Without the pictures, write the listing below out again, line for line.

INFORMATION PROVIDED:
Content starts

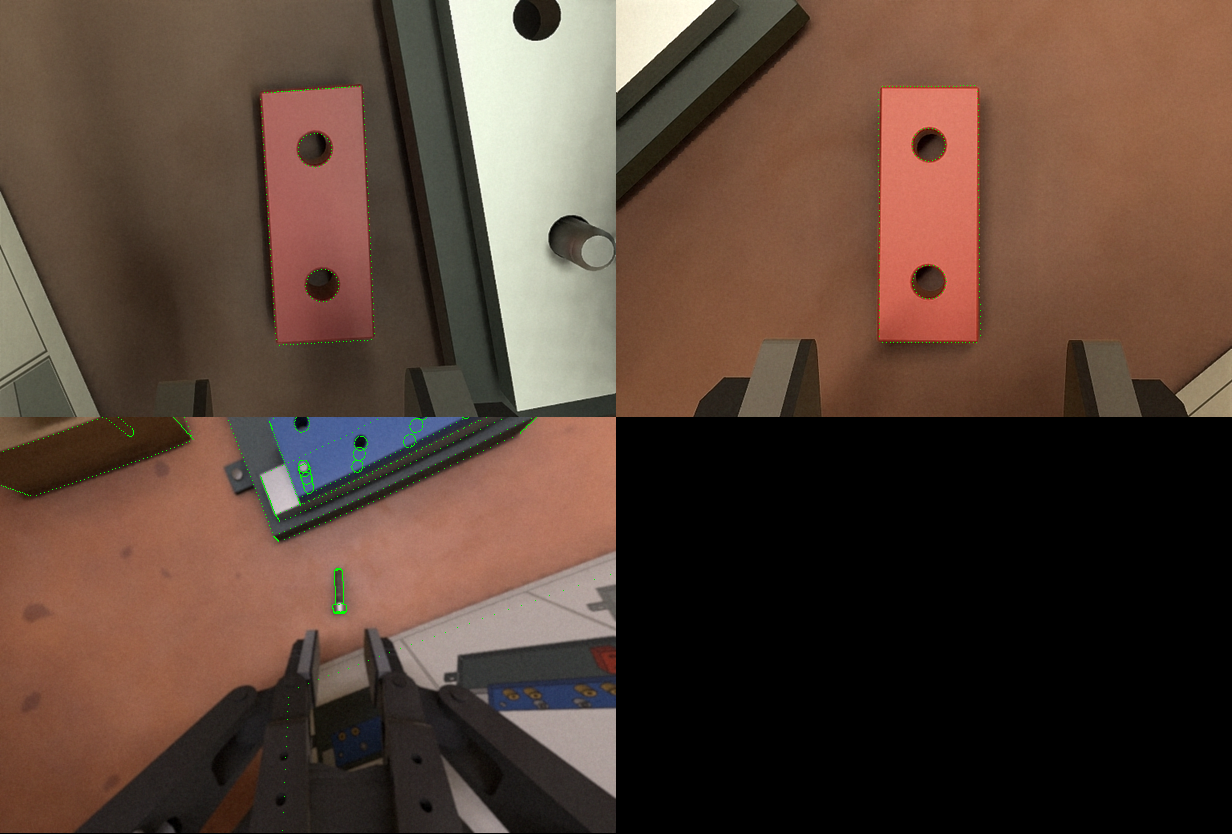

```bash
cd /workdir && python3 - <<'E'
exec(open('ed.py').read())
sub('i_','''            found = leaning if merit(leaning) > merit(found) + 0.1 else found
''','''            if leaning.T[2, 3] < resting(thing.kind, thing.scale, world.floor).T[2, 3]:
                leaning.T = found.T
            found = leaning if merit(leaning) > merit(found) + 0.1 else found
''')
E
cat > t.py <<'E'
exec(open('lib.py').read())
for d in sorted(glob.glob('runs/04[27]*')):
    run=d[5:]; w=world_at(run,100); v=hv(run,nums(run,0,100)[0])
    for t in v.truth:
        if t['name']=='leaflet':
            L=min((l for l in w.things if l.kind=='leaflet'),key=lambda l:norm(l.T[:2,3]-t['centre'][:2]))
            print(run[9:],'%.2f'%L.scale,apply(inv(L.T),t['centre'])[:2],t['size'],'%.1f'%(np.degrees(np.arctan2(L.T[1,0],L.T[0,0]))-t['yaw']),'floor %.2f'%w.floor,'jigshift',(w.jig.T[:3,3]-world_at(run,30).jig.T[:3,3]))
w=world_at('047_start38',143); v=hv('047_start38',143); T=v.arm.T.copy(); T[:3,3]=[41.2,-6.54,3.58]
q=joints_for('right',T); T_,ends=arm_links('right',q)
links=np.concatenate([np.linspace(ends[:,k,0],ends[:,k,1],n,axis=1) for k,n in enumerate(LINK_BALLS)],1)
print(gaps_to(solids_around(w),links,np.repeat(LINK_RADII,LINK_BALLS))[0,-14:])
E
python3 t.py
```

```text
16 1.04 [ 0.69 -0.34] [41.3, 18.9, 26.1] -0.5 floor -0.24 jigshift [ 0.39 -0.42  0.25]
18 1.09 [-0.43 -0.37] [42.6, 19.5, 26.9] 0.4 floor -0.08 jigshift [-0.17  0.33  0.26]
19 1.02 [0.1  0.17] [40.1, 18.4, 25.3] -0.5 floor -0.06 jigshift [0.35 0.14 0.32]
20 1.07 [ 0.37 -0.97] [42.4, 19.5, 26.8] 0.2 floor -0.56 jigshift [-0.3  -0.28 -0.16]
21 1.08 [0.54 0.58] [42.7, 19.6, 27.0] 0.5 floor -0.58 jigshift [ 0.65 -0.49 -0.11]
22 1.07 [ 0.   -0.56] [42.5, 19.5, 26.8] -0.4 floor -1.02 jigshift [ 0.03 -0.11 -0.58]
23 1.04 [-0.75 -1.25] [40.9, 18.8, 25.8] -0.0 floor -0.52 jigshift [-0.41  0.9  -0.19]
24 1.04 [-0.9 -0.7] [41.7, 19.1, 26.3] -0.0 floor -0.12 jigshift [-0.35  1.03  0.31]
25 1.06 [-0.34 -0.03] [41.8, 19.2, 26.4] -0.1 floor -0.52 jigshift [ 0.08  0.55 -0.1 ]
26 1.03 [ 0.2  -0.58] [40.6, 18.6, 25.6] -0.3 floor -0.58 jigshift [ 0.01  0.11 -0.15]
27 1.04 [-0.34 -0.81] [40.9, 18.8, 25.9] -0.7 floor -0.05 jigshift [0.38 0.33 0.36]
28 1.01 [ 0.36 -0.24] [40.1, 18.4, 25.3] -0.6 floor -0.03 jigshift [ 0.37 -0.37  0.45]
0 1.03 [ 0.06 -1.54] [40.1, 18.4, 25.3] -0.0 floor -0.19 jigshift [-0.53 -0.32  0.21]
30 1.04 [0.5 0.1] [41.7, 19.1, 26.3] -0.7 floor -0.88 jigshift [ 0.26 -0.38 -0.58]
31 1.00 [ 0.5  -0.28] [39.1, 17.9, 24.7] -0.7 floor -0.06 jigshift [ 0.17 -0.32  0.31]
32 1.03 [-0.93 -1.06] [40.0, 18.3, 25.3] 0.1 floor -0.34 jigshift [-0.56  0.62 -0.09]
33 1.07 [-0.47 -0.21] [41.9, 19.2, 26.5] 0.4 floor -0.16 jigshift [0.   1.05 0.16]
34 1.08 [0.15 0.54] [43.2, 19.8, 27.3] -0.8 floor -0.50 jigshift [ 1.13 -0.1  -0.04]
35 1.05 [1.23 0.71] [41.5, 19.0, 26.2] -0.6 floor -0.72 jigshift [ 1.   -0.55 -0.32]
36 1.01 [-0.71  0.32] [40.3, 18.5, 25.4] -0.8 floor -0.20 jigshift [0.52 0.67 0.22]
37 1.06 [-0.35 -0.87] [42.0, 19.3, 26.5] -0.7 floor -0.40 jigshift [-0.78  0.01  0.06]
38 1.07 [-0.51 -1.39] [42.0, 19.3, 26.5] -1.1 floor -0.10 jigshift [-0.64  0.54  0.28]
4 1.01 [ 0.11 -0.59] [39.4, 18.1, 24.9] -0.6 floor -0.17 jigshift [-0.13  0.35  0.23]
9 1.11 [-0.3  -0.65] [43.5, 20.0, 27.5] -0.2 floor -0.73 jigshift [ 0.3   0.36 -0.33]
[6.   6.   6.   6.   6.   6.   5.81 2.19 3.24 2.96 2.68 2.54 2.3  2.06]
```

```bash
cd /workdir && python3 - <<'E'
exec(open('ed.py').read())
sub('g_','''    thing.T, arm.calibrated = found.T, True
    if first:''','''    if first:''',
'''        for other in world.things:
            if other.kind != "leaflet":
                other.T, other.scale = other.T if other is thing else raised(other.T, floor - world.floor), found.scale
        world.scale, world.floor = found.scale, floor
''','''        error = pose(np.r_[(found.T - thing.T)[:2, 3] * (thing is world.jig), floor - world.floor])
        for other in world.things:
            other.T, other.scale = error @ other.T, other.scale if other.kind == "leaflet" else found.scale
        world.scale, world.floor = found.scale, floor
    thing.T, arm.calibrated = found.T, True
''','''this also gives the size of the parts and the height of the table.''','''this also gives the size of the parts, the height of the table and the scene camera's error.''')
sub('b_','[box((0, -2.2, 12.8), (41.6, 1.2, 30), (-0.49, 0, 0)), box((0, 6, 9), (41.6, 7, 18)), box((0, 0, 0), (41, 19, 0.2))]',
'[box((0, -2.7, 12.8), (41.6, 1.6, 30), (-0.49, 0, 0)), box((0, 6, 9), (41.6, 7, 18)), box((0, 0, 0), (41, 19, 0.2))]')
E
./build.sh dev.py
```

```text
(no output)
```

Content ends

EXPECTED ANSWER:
```bash
cd /workdir && python3 - <<'E'
exec(open('ed.py').read())
sub('i_','''            found = leaning if merit(leaning) > merit(found) + 0.1 else found
''','''            if leaning.T[2, 3] < resting(thing.kind, thing.scale, world.floor).T[2, 3]:
                leaning.T = found.T
            found = leaning if merit(leaning) > merit(found) + 0.1 else found
''')
E
cat > t.py <<'E'
exec(open('lib.py').read())
for d in sorted(glob.glob('runs/04[27]*')):
    run=d[5:]; w=world_at(run,100); v=hv(run,nums(run,0,100)[0])
    for t in v.truth:
        if t['name']=='leaflet':
            L=min((l for l in w.things if l.kind=='leaflet'),key=lambda l:norm(l.T[:2,3]-t['centre'][:2]))
            print(run[9:],'%.2f'%L.scale,apply(inv(L.T),t['centre'])[:2],t['size'],'%.1f'%(np.degrees(np.arctan2(L.T[1,0],L.T[0,0]))-t['yaw']),'floor %.2f'%w.floor,'jigshift',(w.jig.T[:3,3]-world_at(run,30).jig.T[:3,3]))
w=world_at('047_start38',143); v=hv('047_start38',143); T=v.arm.T.copy(); T[:3,3]=[41.2,-6.54,3.58]
q=joints_for('right',T); T_,ends=arm_links('right',q)
links=np.concatenate([np.linspace(ends[:,k,0],ends[:,k,1],n,axis=1) for k,n in enumerate(LINK_BALLS)],1)
print(gaps_to(solids_around(w),links,np.repeat(LINK_RADII,LINK_BALLS))[0,-14:])
E
python3 t.py
```

```text
16 1.04 [ 0.69 -0.34] [41.3, 18.9, 26.1] -0.5 floor -0.24 jigshift [ 0.39 -0.42  0.25]
18 1.09 [-0.43 -0.37] [42.6, 19.5, 26.9] 0.4 floor -0.08 jigshift [-0.17  0.33  0.26]
19 1.02 [0.1  0.17] [40.1, 18.4, 25.3] -0.5 floor -0.06 jigshift [0.35 0.14 0.32]
20 1.07 [ 0.37 -0.97] [42.4, 19.5, 26.8] 0.2 floor -0.56 jigshift [-0.3  -0.28 -0.16]
21 1.08 [0.54 0.58] [42.7, 19.6, 27.0] 0.5 floor -0.58 jigshift [ 0.65 -0.49 -0.11]
22 1.07 [ 0.   -0.56] [42.5, 19.5, 26.8] -0.4 floor -1.02 jigshift [ 0.03 -0.11 -0.58]
23 1.04 [-0.75 -1.25] [40.9, 18.8, 25.8] -0.0 floor -0.52 jigshift [-0.41  0.9  -0.19]
24 1.04 [-0.9 -0.7] [41.7, 19.1, 26.3] -0.0 floor -0.12 jigshift [-0.35  1.03  0.31]
25 1.06 [-0.34 -0.03] [41.8, 19.2, 26.4] -0.1 floor -0.52 jigshift [ 0.08  0.55 -0.1 ]
26 1.03 [ 0.2  -0.58] [40.6, 18.6, 25.6] -0.3 floor -0.58 jigshift [ 0.01  0.11 -0.15]
27 1.04 [-0.34 -0.81] [40.9, 18.8, 25.9] -0.7 floor -0.05 jigshift [0.38 0.33 0.36]
28 1.01 [ 0.36 -0.24] [40.1, 18.4, 25.3] -0.6 floor -0.03 jigshift [ 0.37 -0.37  0.45]
0 1.03 [ 0.06 -1.54] [40.1, 18.4, 25.3] -0.0 floor -0.19 jigshift [-0.53 -0.32  0.21]
30 1.04 [0.5 0.1] [41.7, 19.1, 26.3] -0.7 floor -0.88 jigshift [ 0.26 -0.38 -0.58]
31 1.00 [ 0.5  -0.28] [39.1, 17.9, 24.7] -0.7 floor -0.06 jigshift [ 0.17 -0.32  0.31]
32 1.03 [-0.93 -1.06] [40.0, 18.3, 25.3] 0.1 floor -0.34 jigshift [-0.56  0.62 -0.09]
33 1.07 [-0.47 -0.21] [41.9, 19.2, 26.5] 0.4 floor -0.16 jigshift [0.   1.05 0.16]
34 1.08 [0.15 0.54] [43.2, 19.8, 27.3] -0.8 floor -0.50 jigshift [ 1.13 -0.1  -0.04]
35 1.05 [1.23 0.71] [41.5, 19.0, 26.2] -0.6 floor -0.72 jigshift [ 1.   -0.55 -0.32]
36 1.01 [-0.71  0.32] [40.3, 18.5, 25.4] -0.8 floor -0.20 jigshift [0.52 0.67 0.22]
37 1.06 [-0.35 -0.87] [42.0, 19.3, 26.5] -0.7 floor -0.40 jigshift [-0.78  0.01  0.06]
38 1.07 [-0.51 -1.39] [42.0, 19.3, 26.5] -1.1 floor -0.10 jigshift [-0.64  0.54  0.28]
4 1.01 [ 0.11 -0.59] [39.4, 18.1, 24.9] -0.6 floor -0.17 jigshift [-0.13  0.35  0.23]
9 1.11 [-0.3  -0.65] [43.5, 20.0, 27.5] -0.2 floor -0.73 jigshift [ 0.3   0.36 -0.33]
[6.   6.   6.   6.   6.   6.   5.81 2.19 3.24 2.96 2.68 2.54 2.3  2.06]
```

```bash
cd /workdir && python3 - <<'E'
exec(open('ed.py').read())
sub('g_','''    thing.T, arm.calibrated = found.T, True
    if first:''','''    if first:''',
'''        for other in world.things:
            if other.kind != "leaflet":
                other.T, other.scale = other.T if other is thing else raised(other.T, floor - world.floor), found.scale
        world.scale, world.floor = found.scale, floor
''','''        error = pose(np.r_[(found.T - thing.T)[:2, 3] * (thing is world.jig), floor - world.floor])
        for other in world.things:
            other.T, other.scale = error @ other.T, other.scale if other.kind == "leaflet" else found.scale
        world.scale, world.floor = found.scale, floor
    thing.T, arm.calibrated = found.T, True
''','''this also gives the size of the parts and the height of the table.''','''this also gives the size of the parts, the height of the table and the scene camera's error.''')
sub('b_','[box((0, -2.2, 12.8), (41.6, 1.2, 30), (-0.49, 0, 0)), box((0, 6, 9), (41.6, 7, 18)), box((0, 0, 0), (41, 19, 0.2))]',
'[box((0, -2.7, 12.8), (41.6, 1.6, 30), (-0.49, 0, 0)), box((0, 6, 9), (41.6, 7, 18)), box((0, 0, 0), (41, 19, 0.2))]')
E
./build.sh dev.py
```

```text
(no output)
```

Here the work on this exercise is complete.